No reply. Edith Wilson has ceased to deliver House’s letters to the President. She hates House and undoubtedly she feels that anything connected with the hated Lodge may upset her husband and bring about a relapse. Nothing is ever heard of Lodge’s modification of his reservations.

Senator Lodge, who knows of Bonsal’s intimacy with House, and who still considers the confidential colonel the quickest channel to the President’s ear, being touchy as a bear, is insulted by what he considers a direct rebuff from the White House. A few days later he reintroduces his reservations, in their original form, on the Senate floor.

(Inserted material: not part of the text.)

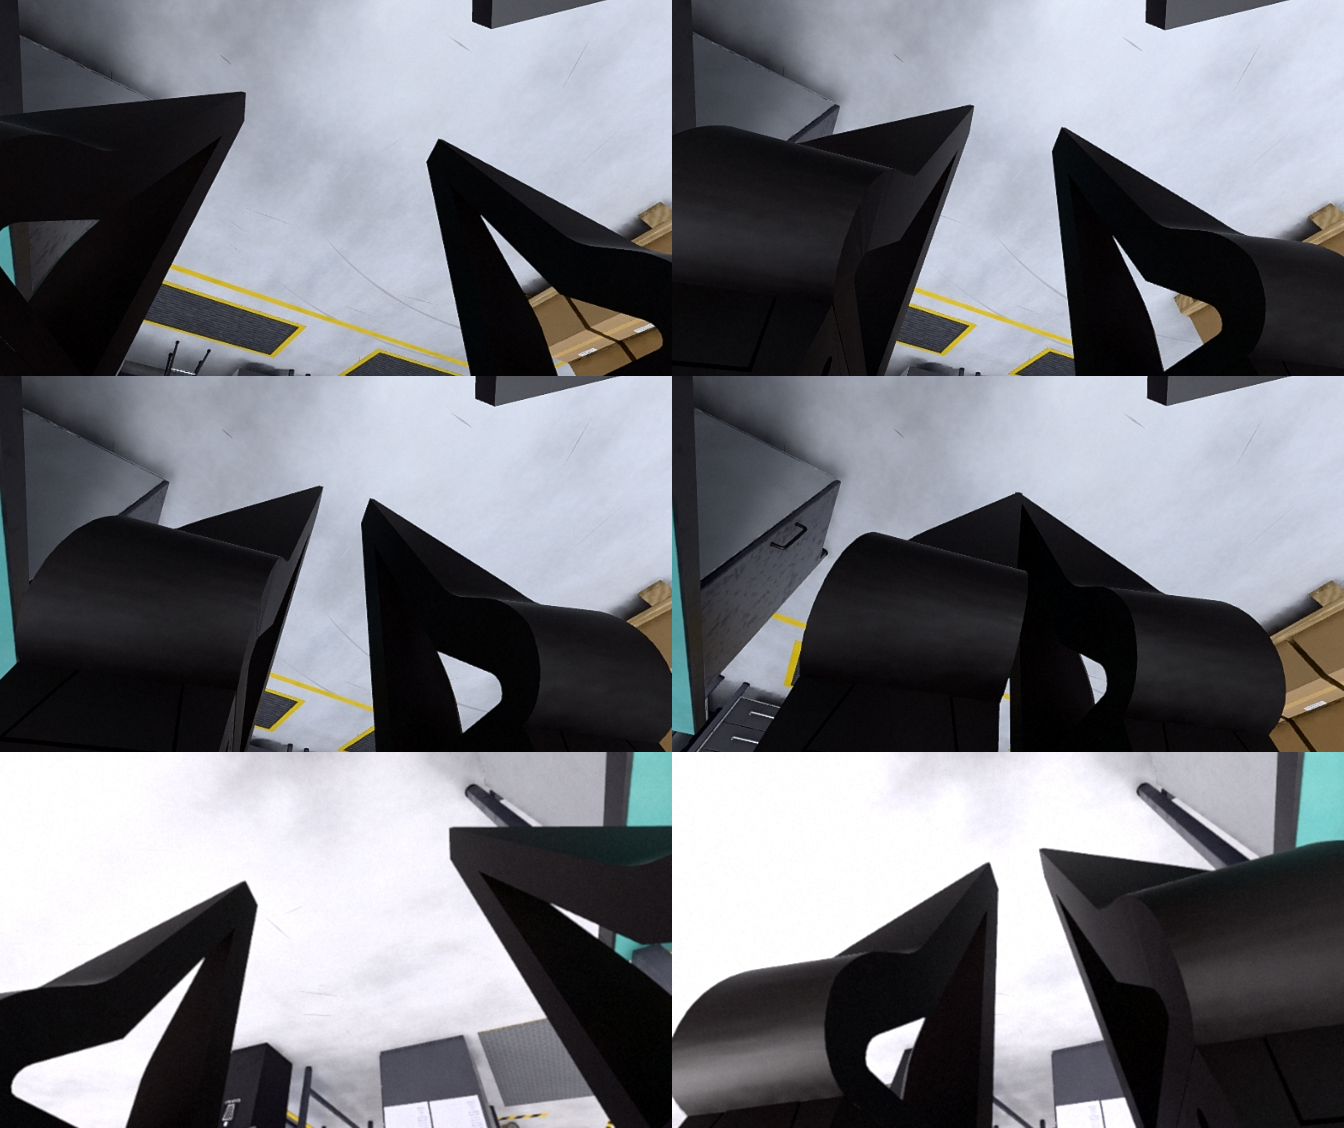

Edith Wilson has cut all channels of communication with the President. When Sir William Wiseman, whom the Foreign Office sent ahead of the new ambassador, trusting in his intimacy with the confidential colonel to smooth the way, calls at the White House, Mrs. Wilson tells him the President is too ill to see him. “I had never liked this plausible little man.” Besides she knows he’s a crony of House’s. The eminent Viscount Grey suffers the same fate as Wiseman. Not even Tumulty has the courtesy to give him an interview. Without being received by the President he can’t function as an ambassador. After cooling his heels dismally for three months at the British Embassy he goes home in despair.

Edith Wilson, however, does consider the President well enough during this period to receive a visit from the King and Queen of Belgium. Like many another Virginian, Mrs. Wilson has a soft spot for royalty. She lets them in to see her husband in his bed and allows them to show him a beautiful set of china they have brought the Wilsons for a present. When the young Prince of Wales arrives in Washingon he is dutifully taken up to the sick man’s bedside.

Meanwhile the fulldress debate on the peace treaty resounds through the Senate chamber. Twice during November Edith Wilson allows Senator Hitchcock to see the President. He finds a tremulous whitebearded old man propped up with pillows. The paralyzed arm is hidden under the covers. Hitchcock still believes moderate reservations may win. When Hitchcock brings up Wilson’s own suggestions as a basis for compromise Wilson tells him, “Let Lodge compromise.”

As the day of the Senate vote draws near, the pressure for a compromise builds up in Washington. Herbert Hoover is using all the influence he has with the members of Wilson’s cabinet. Baruch, whom Edith likes, and who is a cordial friend of Grayson’s, urges them both to try to convince the President that enough senators are ready to vote for the treaty with moderate reservations if he will only give his consent. Half a loaf is better than no bread.

“For my sake,” says Edith, “won’t you accept these reservations and get this awful thing settled.”

He pats her hand. “Little girl don’t you desert me. That I cannot stand.”

Grayson puts in his two cents’ worth.

Wilson shakes his head. “Better a thousand times to go down fighting,” Edith quotes him as saying.

The day before the vote he dictates a letter to Hitchcock: “I sincerely hope that the friends and supporters of the treaty will vote against the Lodge resolution of ratification.”

Lodge uses all his parliamentary skill to set a trap for the Democrats. He arranges for the treaty to be brought to a vote first with his own reservations attached. Following the President’s instructions the southern Democrats join the diehard Republicans to vote it down. Then Hitchcock moves that the treaty be reconsidered with his moderate reservations attached. He is voted down by the Republicans voting solid. Lodge, to prove to the world that the Democrats are defeating their own treaty, now allows a new resolution to consider the treaty with his own reservations to be presented. In a rollcall vote, it is defeated by fortyone ayes to fiftyone nays, with the President’s Democrats voting against.